How meta is too meta for a movie? "I don't know, you search that line without ‑‑ you know, there aren't any rules or boundaries. You push it as far as you can go. You know when it's smug," director Martin McDonagh said in an interview about his latest black comedy "Seven Psychopaths." And there are many things you can call the upcoming film, but smug is not one of them.
Reuniting McDonagh with his "In Bruges" star Colin Farrell, and putting together a massive cast that includes Sam Rockwell, Woody Harrelson, Tom Waits, Abbie Cornish, Olga Kurylenko and Gabourey Sidibe, the film centers on a screenwriter struggling to come up with ideas for his screenplay, who gets roped into a dognapping scheme with his best friend, which sets off a chain reaction that goes to some truly violent and funny places. The movie recently premiered at TIFF to a rapturous reception with Midnight Madness crowds (though we were less enthused), and hopefully it will help Farrell rebound from the summer flop of "Total Recall." Not that he's worried about it.

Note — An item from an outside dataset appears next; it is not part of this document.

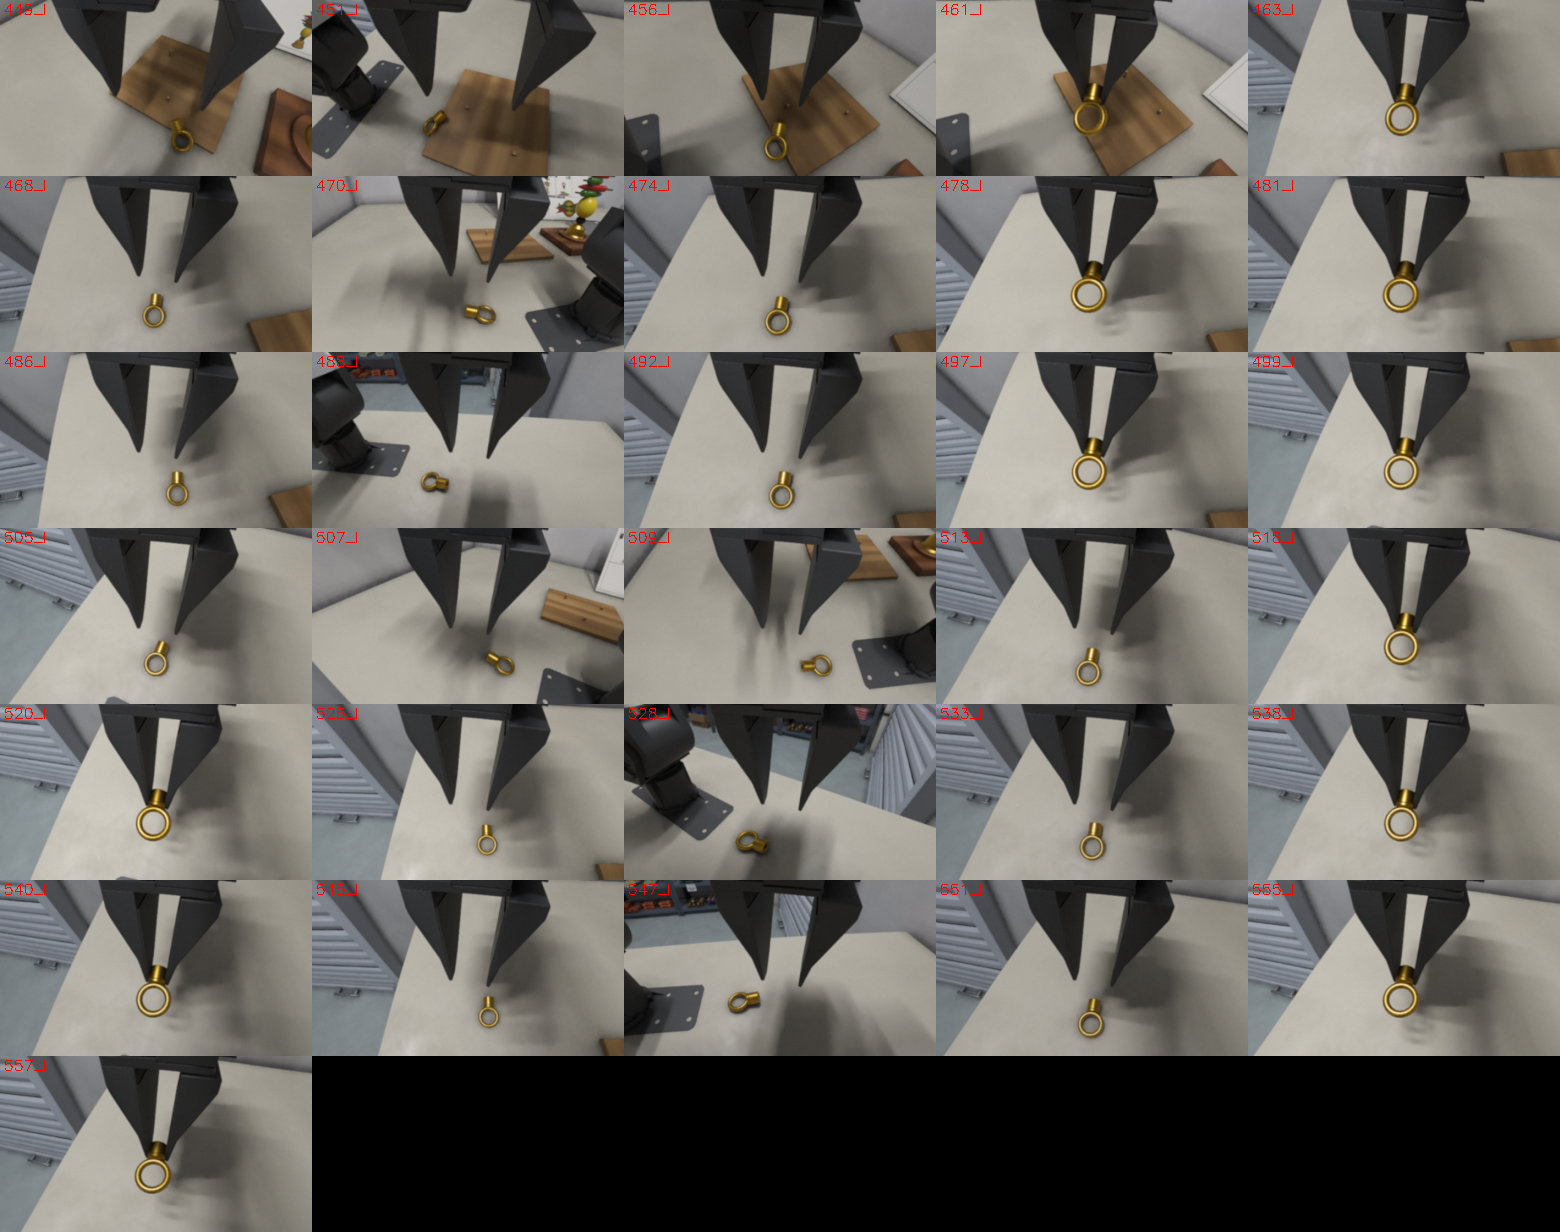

"I have no idea [why the movie didn't work with audiences]," Farrell told Movefone recently. "There's a chemical process that is present in whether films work or they don't work or they find an audience or they don't. If I could answer that question I would be in those f*cking films every single time.
As for McDonagh, he's hoping to continue working with Waits as the pair are apparently plotting a music collaboration, with the director telling Movieline that the two are putting together "a creepy fucked-up musical" entitled "A Very Dark Matter." The project is based on the Hans Christian Anderson fairy tale "The Shadow" about a man who's overtaken his own shadow, which sounds pretty amazing. And while it's not firing on all cylinders yet, McDonagh says "it's in the back of my mind to do."
Until then, you can seem them at work in "Seven Psychopaths," which opens on October 12th. [Photos via Empire/CBS Films]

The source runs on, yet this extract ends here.